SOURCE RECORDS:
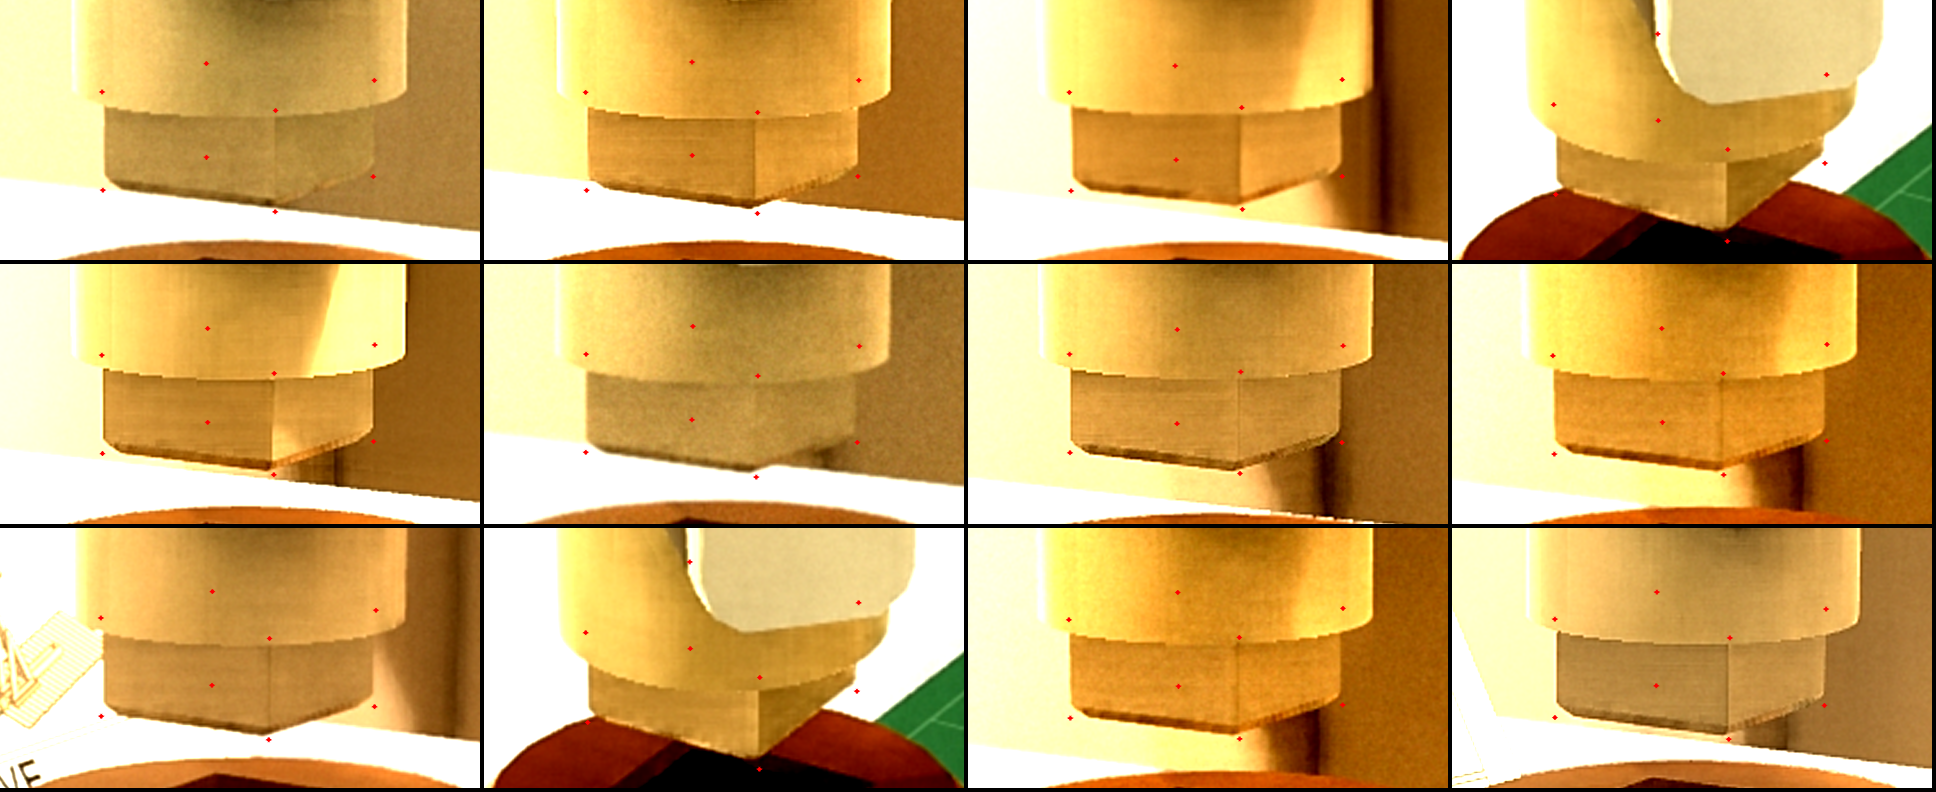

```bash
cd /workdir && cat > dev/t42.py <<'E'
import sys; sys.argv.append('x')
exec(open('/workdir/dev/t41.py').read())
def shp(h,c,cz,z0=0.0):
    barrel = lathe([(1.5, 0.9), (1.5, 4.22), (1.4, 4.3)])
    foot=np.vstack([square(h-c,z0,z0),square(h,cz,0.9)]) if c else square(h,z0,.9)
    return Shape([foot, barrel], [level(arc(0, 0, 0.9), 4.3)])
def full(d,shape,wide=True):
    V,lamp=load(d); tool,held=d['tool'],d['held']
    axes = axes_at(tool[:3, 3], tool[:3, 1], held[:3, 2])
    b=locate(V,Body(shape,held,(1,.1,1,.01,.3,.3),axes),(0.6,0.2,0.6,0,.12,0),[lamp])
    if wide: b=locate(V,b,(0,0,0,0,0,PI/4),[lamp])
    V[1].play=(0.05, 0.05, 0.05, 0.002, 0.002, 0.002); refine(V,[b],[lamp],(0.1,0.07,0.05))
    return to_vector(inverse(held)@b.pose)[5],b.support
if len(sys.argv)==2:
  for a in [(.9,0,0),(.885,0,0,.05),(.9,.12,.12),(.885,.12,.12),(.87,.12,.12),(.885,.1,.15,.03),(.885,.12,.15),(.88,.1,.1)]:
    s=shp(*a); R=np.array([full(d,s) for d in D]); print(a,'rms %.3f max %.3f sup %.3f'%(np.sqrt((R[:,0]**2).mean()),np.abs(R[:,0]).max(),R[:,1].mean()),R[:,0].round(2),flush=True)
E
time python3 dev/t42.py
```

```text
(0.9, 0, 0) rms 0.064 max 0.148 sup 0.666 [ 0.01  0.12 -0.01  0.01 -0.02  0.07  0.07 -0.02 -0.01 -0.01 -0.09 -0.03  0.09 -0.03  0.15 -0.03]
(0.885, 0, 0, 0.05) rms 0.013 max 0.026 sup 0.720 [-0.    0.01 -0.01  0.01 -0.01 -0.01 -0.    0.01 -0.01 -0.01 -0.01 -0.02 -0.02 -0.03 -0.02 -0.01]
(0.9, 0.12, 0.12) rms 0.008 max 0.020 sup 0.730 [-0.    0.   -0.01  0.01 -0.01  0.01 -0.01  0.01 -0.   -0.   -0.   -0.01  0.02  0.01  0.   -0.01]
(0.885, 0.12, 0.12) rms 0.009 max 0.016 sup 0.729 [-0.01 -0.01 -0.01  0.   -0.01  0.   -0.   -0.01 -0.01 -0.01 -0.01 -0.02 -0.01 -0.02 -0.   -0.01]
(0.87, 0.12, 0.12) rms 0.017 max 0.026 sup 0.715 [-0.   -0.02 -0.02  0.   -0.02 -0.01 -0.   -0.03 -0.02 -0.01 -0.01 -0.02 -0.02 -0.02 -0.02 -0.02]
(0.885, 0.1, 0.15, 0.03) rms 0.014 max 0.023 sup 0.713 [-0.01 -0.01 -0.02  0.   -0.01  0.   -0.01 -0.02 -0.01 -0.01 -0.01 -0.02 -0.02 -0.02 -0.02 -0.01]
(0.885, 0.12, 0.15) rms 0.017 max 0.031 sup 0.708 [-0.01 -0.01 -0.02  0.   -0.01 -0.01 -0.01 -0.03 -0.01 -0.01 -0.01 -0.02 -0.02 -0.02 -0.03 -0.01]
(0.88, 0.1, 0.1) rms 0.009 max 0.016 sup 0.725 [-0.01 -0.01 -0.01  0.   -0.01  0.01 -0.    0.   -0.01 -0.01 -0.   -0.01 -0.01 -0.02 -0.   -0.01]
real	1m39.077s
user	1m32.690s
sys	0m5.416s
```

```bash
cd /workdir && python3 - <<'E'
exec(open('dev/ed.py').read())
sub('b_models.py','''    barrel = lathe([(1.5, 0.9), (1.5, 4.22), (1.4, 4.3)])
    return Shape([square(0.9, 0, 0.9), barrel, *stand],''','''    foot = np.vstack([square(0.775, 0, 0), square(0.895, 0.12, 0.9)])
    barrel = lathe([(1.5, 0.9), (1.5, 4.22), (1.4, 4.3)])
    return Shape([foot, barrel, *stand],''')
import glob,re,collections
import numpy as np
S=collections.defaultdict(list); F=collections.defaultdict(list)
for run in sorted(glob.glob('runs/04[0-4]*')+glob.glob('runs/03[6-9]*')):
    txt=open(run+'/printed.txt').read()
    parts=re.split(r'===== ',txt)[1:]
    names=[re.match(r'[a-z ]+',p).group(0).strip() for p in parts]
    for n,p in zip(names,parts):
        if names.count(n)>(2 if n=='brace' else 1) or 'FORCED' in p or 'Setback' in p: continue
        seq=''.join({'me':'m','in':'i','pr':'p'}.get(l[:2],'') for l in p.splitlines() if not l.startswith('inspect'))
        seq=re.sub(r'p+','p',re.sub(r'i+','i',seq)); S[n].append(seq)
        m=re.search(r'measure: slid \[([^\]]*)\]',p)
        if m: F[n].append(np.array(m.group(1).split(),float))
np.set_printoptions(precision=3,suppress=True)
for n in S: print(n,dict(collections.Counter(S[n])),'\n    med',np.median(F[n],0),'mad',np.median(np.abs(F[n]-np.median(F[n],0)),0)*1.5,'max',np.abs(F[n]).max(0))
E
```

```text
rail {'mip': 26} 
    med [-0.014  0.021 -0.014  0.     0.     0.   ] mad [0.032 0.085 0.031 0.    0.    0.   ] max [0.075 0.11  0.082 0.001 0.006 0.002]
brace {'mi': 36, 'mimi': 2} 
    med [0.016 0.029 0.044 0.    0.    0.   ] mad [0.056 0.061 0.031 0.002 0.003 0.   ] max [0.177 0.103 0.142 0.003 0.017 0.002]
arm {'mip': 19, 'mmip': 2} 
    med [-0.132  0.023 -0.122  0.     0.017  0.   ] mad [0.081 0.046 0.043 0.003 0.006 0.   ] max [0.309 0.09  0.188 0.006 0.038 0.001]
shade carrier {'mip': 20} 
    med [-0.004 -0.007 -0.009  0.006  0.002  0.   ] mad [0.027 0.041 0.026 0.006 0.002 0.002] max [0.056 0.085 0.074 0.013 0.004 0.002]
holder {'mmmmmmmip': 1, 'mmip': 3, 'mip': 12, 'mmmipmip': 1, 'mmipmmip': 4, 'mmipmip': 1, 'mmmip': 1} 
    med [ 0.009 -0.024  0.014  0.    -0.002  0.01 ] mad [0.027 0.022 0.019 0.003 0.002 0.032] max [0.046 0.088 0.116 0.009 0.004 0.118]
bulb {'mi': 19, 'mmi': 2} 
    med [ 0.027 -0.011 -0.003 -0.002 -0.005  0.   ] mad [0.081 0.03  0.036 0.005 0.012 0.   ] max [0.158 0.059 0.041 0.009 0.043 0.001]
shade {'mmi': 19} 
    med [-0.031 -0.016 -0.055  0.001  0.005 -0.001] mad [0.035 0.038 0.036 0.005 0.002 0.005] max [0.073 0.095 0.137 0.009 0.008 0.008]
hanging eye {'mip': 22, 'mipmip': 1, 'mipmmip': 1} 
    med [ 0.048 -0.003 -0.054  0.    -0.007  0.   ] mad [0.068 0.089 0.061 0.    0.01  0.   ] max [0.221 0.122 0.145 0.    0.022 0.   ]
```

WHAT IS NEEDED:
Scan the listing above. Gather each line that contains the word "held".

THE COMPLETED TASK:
    V,lamp=load(d); tool,held=d['tool'],d['held']
    axes = axes_at(tool[:3, 3], tool[:3, 1], held[:3, 2])
    b=locate(V,Body(shape,held,(1,.1,1,.01,.3,.3),axes),(0.6,0.2,0.6,0,.12,0),[lamp])
    return to_vector(inverse(held)@b.pose)[5],b.support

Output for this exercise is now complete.